President Donald Trump and Attorney General William Barr announced on Wednesday significant developments in the administration’s efforts to eradicate the notorious MS-13 gang, including its plan to seek the death penalty of an alleged gang member in connection to the slayings of two New York teens.
Among the arrests include the indictment of Melgar Diaz, who became the first MS-13 member to be charged with terrorism-related offenses, officials say.
“He was responsible for activities in 13 states—20 cliques in the United States. He was also the person who would greenlight assassinations in the United States. The orders come from El Salvador—or they request to assassinate people who go down to El Salvador, and he would greenlight the hit,” Barr said during a press conference at the oval office on Wednesday.
Diaz, whose indictment was unsealed on July 14, was charged with offenses including conspiring to provide material support to terrorists, conspiring to kill or maim individuals overseas, and conspiring to commit acts of terrorism transcending national boundaries.
Mickens’ body was discovered with such significant trauma to the face and head that she was almost unrecognizable, according to the U.S. Attorney’s Office of the Eastern District of New York. She had been attacked with baseball bats and a machete. Meanwhile, Cuevas’s body was found the next day nearby.
“We believe the monsters who murder children should be put to death. We seem to have quite a good agreement on that. These people murder children and they do it as slowly and viciously as possible. We will not allow these animals to terrorize our communities,” Trump said.

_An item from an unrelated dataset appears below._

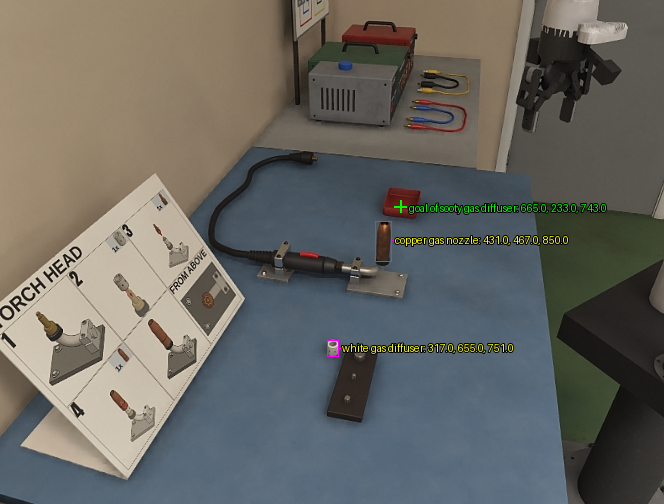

Meanwhile, in New York and Nevada, 21 MS-13 members, including leaders of various chapters operating in the area, were arrested and charged with various offenses, including murder, kidnapping, and drug trafficking, the officials said.
The gang’s motto is “kill, rape, control” and routinely uses brutal assault methods on victims to instill fear and force compliance.
Barr described the gang as a “death cult,” saying that its members are driven by the honor of “being the most savage, bloodthirsty person you can be and building up a reputation by killing.”
“They use the terror that they cause by their savaging to extort and they’ve gotten increasingly into human trafficking and now narcotics trafficking, but that’s a sideline, to some extent, to their basic purpose which is violence and terrorizing people,” the attorney general said.
The attorney general told reporters that more actions against the leadership of MS-13 are expected, saying that the administration had been working very closely with counterparts in El Salvador.
MS-13 was initially formed by Salvadoran immigrants that came to the United States in order to escape the civil war in their home country, according to a study published in the Journal of Gang Research in 2009.